The composition factors of the principal indecomposable modules over the 0-Hecke algebra of type \(E_6\) (Q5958881)

Let \((W,S)\) be the finite Weyl group with \(S\) as its Coxeter generating set. For \(w\in W\), let \(R(w)=\{s\in S\mid l(ws)<l(w)\}\) and \(L(w)=\{s\in S\mid l(sw)<l(w)\}\), where one denotes by \(l(w)\) the minimal length of an expression of \(w\) as a product of simple reflections. To any Weyl group, one can associate a corresponding finite dimensional algebra called 0-Hecke algebra \(H\). \textit{P. N. Norton} pointed out [in J. Aust. Math. Soc., Ser. A 27, 337-357 (1978; Zbl 0407.16019)] that the principal indecomposable modules and the irreducible modules over the 0-Hecke algebra \(H\) are parametrized by a subset \(J\) of \(S\).

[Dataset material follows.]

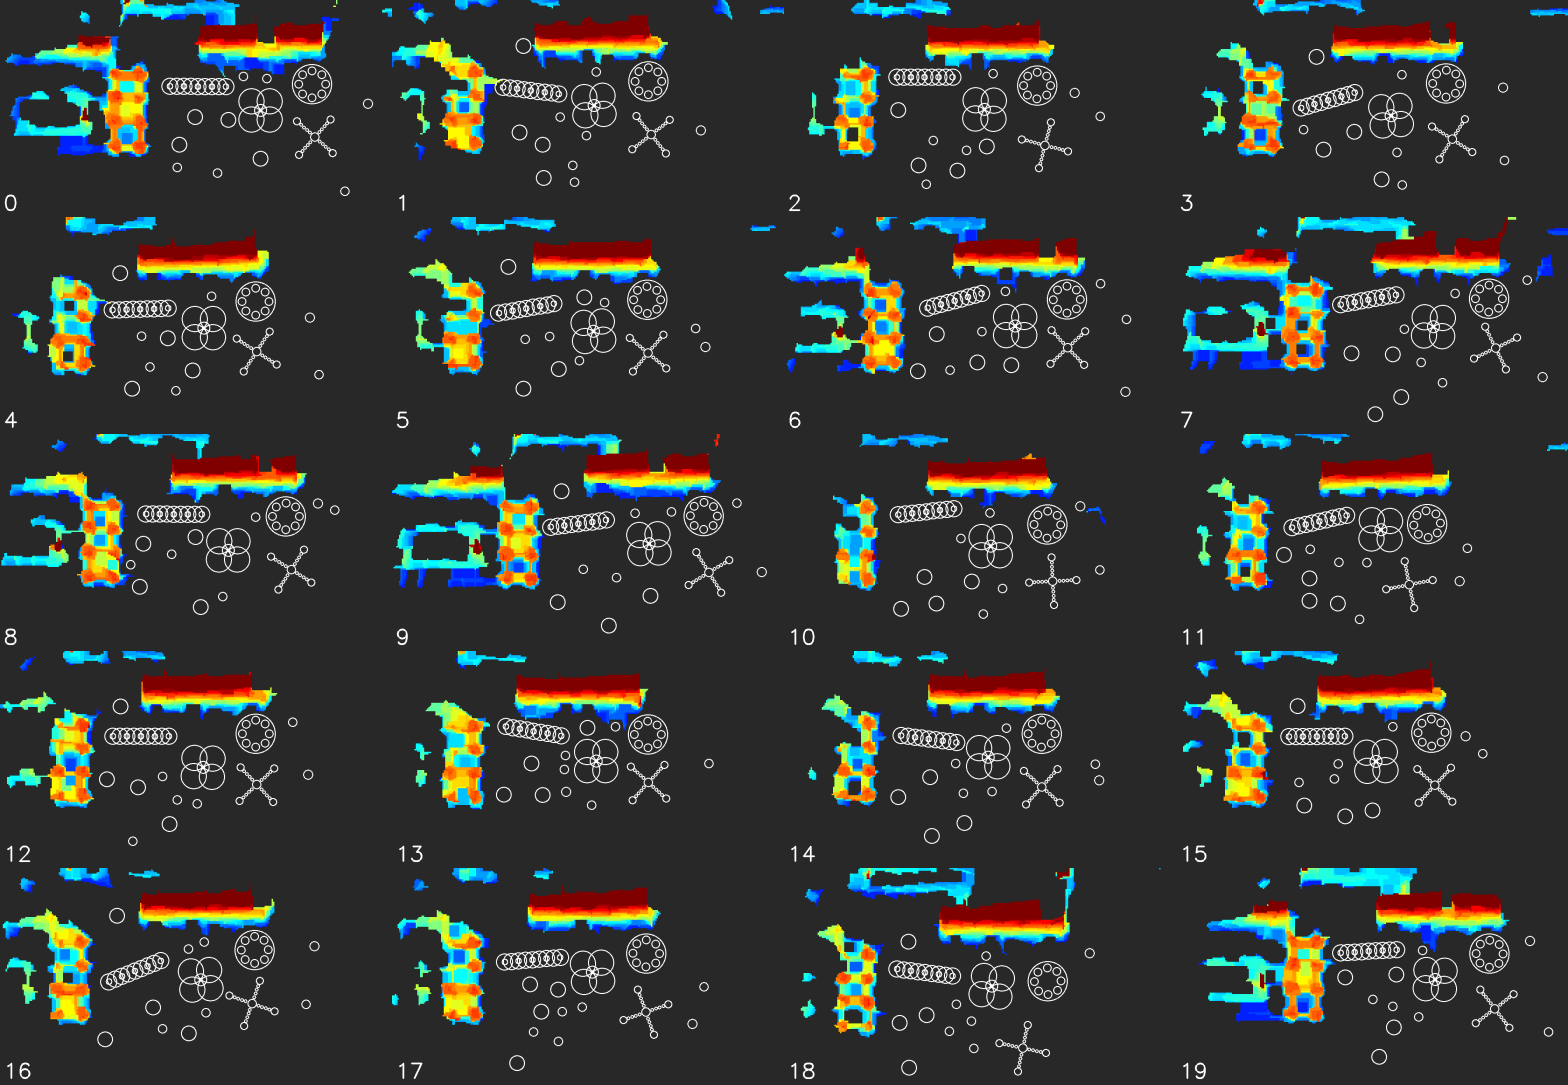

One denotes by \(U(\widehat J)\) and \(M(\widehat J)\) the principle indecomposable module and the irreducible module parametrized by \(J\) respectively, where \(\widehat J=S-J\). For two subset \(J,L\) of \(S\), let \(C_{JL}=\) the number of times \(M(\widehat L)\) is a composition factor of \(U(\widehat J)\). In [loc. cit.] \textit{P. N. Norton} showed that \(C_{JL}=|Y_L\cap(Y_J)^{-1}|\) where \(Y_L=\{w\in W\mid R(w)=\widehat L\}\) and \((Y_J)^{-1}=\{w\in W\mid L(w)=\widehat J\}\). In this paper, the authors describe explicitly \(C_{JL}\) for the 0-Hecke algebra of type \(E_6\) by the canonical expression of every element in the Weyl group of type \(E_6\).